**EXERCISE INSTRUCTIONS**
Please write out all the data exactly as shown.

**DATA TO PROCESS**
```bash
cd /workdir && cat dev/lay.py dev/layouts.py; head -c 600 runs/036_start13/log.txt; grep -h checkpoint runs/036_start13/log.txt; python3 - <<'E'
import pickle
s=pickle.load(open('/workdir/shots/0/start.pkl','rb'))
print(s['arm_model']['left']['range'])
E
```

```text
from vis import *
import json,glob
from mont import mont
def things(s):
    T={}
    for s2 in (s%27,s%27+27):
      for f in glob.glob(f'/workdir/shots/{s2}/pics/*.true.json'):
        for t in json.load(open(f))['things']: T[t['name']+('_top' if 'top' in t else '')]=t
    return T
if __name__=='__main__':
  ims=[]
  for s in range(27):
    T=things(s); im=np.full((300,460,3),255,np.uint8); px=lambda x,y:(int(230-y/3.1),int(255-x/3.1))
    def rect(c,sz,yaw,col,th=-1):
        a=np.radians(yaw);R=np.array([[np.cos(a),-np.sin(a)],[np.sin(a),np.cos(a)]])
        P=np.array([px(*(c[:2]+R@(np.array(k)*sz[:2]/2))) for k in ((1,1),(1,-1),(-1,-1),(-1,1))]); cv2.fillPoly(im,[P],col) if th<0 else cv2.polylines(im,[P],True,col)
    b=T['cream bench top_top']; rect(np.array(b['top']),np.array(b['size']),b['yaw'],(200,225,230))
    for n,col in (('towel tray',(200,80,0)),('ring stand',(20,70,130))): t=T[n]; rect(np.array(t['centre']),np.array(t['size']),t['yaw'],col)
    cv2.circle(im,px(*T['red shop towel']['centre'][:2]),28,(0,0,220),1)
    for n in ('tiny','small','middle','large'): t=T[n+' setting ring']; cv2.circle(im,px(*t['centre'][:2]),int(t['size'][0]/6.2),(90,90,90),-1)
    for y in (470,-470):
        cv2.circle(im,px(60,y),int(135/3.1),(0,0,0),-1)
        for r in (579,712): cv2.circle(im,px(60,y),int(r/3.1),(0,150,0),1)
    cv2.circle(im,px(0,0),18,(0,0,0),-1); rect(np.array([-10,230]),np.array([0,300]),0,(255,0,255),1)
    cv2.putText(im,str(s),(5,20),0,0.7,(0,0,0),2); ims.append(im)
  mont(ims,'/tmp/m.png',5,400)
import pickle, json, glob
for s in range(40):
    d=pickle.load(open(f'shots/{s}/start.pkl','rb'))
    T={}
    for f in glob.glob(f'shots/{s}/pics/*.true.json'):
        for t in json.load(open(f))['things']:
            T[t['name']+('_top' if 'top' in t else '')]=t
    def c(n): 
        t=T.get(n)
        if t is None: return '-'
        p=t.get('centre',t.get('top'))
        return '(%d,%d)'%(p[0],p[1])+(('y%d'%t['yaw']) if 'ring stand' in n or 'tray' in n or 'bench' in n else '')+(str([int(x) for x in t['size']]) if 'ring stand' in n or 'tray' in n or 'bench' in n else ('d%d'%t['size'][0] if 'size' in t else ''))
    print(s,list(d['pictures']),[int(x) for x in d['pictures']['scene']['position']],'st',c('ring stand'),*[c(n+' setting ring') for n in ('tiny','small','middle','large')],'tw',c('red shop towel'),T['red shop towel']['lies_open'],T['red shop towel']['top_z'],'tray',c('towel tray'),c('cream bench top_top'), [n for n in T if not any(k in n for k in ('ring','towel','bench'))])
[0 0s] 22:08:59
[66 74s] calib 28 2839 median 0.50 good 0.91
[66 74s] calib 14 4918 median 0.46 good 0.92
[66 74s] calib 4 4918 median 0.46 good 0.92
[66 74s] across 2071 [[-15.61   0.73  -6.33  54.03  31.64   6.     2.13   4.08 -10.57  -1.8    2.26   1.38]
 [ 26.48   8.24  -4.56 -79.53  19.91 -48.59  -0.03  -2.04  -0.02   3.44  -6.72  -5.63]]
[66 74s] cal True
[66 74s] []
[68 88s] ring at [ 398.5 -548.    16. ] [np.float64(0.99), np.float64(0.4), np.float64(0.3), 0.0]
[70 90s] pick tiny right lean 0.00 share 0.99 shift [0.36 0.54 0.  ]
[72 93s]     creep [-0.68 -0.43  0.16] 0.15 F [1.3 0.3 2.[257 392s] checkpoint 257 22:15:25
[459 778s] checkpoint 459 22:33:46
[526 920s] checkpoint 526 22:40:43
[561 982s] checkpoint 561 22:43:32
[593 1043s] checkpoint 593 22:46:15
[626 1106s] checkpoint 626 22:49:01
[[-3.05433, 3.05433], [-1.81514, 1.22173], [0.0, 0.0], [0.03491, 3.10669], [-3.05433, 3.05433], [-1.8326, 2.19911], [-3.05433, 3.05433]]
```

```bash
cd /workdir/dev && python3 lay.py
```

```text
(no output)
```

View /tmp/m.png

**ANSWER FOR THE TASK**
```bash
cd /workdir && cat dev/lay.py dev/layouts.py; head -c 600 runs/036_start13/log.txt; grep -h checkpoint runs/036_start13/log.txt; python3 - <<'E'
import pickle
s=pickle.load(open('/workdir/shots/0/start.pkl','rb'))
print(s['arm_model']['left']['range'])
E
```

```text
from vis import *
import json,glob
from mont import mont
def things(s):
    T={}
    for s2 in (s%27,s%27+27):
      for f in glob.glob(f'/workdir/shots/{s2}/pics/*.true.json'):
        for t in json.load(open(f))['things']: T[t['name']+('_top' if 'top' in t else '')]=t
    return T
if __name__=='__main__':
  ims=[]
  for s in range(27):
    T=things(s); im=np.full((300,460,3),255,np.uint8); px=lambda x,y:(int(230-y/3.1),int(255-x/3.1))
    def rect(c,sz,yaw,col,th=-1):
        a=np.radians(yaw);R=np.array([[np.cos(a),-np.sin(a)],[np.sin(a),np.cos(a)]])
        P=np.array([px(*(c[:2]+R@(np.array(k)*sz[:2]/2))) for k in ((1,1),(1,-1),(-1,-1),(-1,1))]); cv2.fillPoly(im,[P],col) if th<0 else cv2.polylines(im,[P],True,col)
    b=T['cream bench top_top']; rect(np.array(b['top']),np.array(b['size']),b['yaw'],(200,225,230))
    for n,col in (('towel tray',(200,80,0)),('ring stand',(20,70,130))): t=T[n]; rect(np.array(t['centre']),np.array(t['size']),t['yaw'],col)
    cv2.circle(im,px(*T['red shop towel']['centre'][:2]),28,(0,0,220),1)
    for n in ('tiny','small','middle','large'): t=T[n+' setting ring']; cv2.circle(im,px(*t['centre'][:2]),int(t['size'][0]/6.2),(90,90,90),-1)
    for y in (470,-470):
        cv2.circle(im,px(60,y),int(135/3.1),(0,0,0),-1)
        for r in (579,712): cv2.circle(im,px(60,y),int(r/3.1),(0,150,0),1)
    cv2.circle(im,px(0,0),18,(0,0,0),-1); rect(np.array([-10,230]),np.array([0,300]),0,(255,0,255),1)
    cv2.putText(im,str(s),(5,20),0,0.7,(0,0,0),2); ims.append(im)
  mont(ims,'/tmp/m.png',5,400)
import pickle, json, glob
for s in range(40):
    d=pickle.load(open(f'shots/{s}/start.pkl','rb'))
    T={}
    for f in glob.glob(f'shots/{s}/pics/*.true.json'):
        for t in json.load(open(f))['things']:
            T[t['name']+('_top' if 'top' in t else '')]=t
    def c(n): 
        t=T.get(n)
        if t is None: return '-'
        p=t.get('centre',t.get('top'))
        return '(%d,%d)'%(p[0],p[1])+(('y%d'%t['yaw']) if 'ring stand' in n or 'tray' in n or 'bench' in n else '')+(str([int(x) for x in t['size']]) if 'ring stand' in n or 'tray' in n or 'bench' in n else ('d%d'%t['size'][0] if 'size' in t else ''))
    print(s,list(d['pictures']),[int(x) for x in d['pictures']['scene']['position']],'st',c('ring stand'),*[c(n+' setting ring') for n in ('tiny','small','middle','large')],'tw',c('red shop towel'),T['red shop towel']['lies_open'],T['red shop towel']['top_z'],'tray',c('towel tray'),c('cream bench top_top'), [n for n in T if not any(k in n for k in ('ring','towel','bench'))])
[0 0s] 22:08:59
[66 74s] calib 28 2839 median 0.50 good 0.91
[66 74s] calib 14 4918 median 0.46 good 0.92
[66 74s] calib 4 4918 median 0.46 good 0.92
[66 74s] across 2071 [[-15.61   0.73  -6.33  54.03  31.64   6.     2.13   4.08 -10.57  -1.8    2.26   1.38]
 [ 26.48   8.24  -4.56 -79.53  19.91 -48.59  -0.03  -2.04  -0.02   3.44  -6.72  -5.63]]
[66 74s] cal True
[66 74s] []
[68 88s] ring at [ 398.5 -548.    16. ] [np.float64(0.99), np.float64(0.4), np.float64(0.3), 0.0]
[70 90s] pick tiny right lean 0.00 share 0.99 shift [0.36 0.54 0.  ]
[72 93s]     creep [-0.68 -0.43  0.16] 0.15 F [1.3 0.3 2.[257 392s] checkpoint 257 22:15:25
[459 778s] checkpoint 459 22:33:46
[526 920s] checkpoint 526 22:40:43
[561 982s] checkpoint 561 22:43:32
[593 1043s] checkpoint 593 22:46:15
[626 1106s] checkpoint 626 22:49:01
[[-3.05433, 3.05433], [-1.81514, 1.22173], [0.0, 0.0], [0.03491, 3.10669], [-3.05433, 3.05433], [-1.8326, 2.19911], [-3.05433, 3.05433]]
```

```bash
cd /workdir/dev && python3 lay.py
```

```text
(no output)
```

View /tmp/m.png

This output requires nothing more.